Selon l’OMS, le tabac tue chaque année 5 millions de personnes dans le monde. Le tabagisme réduit la fécondité des femmes. Cette réduction est majorée par l’âge et le niveau du tabagisme (avec une relation dose-effet) ; La ménopause intervient plus tôt chez les fumeuses (avancée en moyenne de 2 ans, voire davantage). Enceintes, les fumeuses voient leur risque de fausse-couche ou d’accoucher prématurément multiplié par deux, le risque de grossesse extra-utérine multiplié par 1,5 lorsque la future maman fume moins de 10 cigarettes par jour, par 3 à partir de 20 cigarettes et par 5 au-delà de 30.
Notons que les effets immédiats de la cigarette chez les deux sexes sont un état de fatigue, de somnolence et un ralentissement des réflexes. Mais à long terme, les risques de stérilité chez la femme sont à craindre.
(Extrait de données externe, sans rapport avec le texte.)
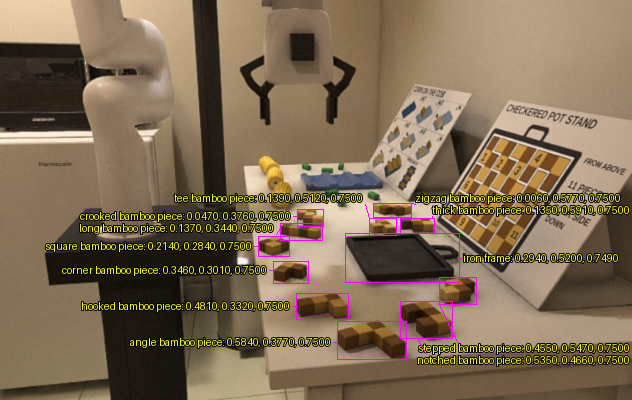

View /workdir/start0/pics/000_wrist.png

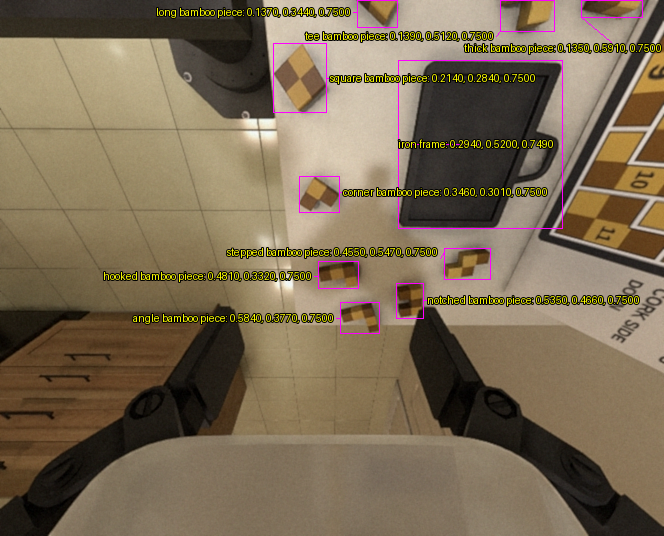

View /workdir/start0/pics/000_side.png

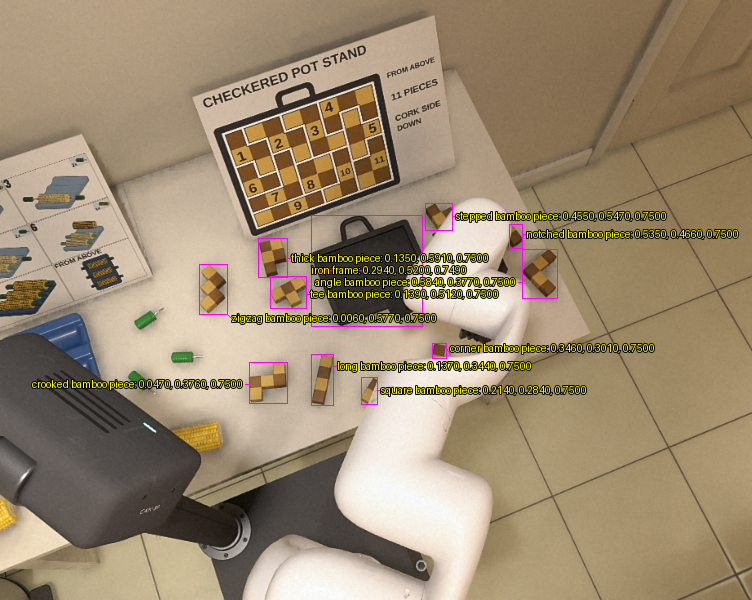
En effet, les fumeuses ont 3,3% plus de risque que les autres femmes d’attendre plus d’un an avant d’être enceintes. De plus elles font deux fois plus d’avortements spontanés et de grossesse extra-utérines que les autres. Sur le fœtus, les effets de la cigarette sont tout aussi graves puisque ses constituants passent la barrière placentaire entraînant un retard de croissance intra-utérine. Le poids de naissance des enfants nés de méres fumeuses est en moyenne de 200 grammes inférieur à la moyenne. Le tabagisme passif par inhalation forcée dans les ambiances enfumées est tout aussi dangereux puisqu’il cause dans certains cas la mort subite du nouveau-né en particulier chez le fœtus de faible poids. Il ne faut pas non plus perdre de vue que du point de vue mortalité, le tabac serait responsable de la mort de 500 000 femmes par an et que selon l’OMS il y aurait environ 1 milliard de fumeurs dans le monde.

Des bénéfices colossaux
Le lobbys qui sont derrière cette véritable manne ont enregistré des bénéfices de 256% au cours des dix dernières années. Cependant l’impunité n’est plus de mise puisque des parties civiles ont eu gain de cause au cours de célèbres procès faits à des marques connues de tabac et ce grâce à la corrélation faite par les scientifiques entre la prise de tabac et les risques de cancer. L’inversion de la tendance plus de filles fumeuses que de garçons chez les adolescents pousse ces multinationales peu scrupuleuses à prospecter un terrain nouveau : le marché féminin potentiellement plus lucratif en Europe aux Etats-Unies et en Asie.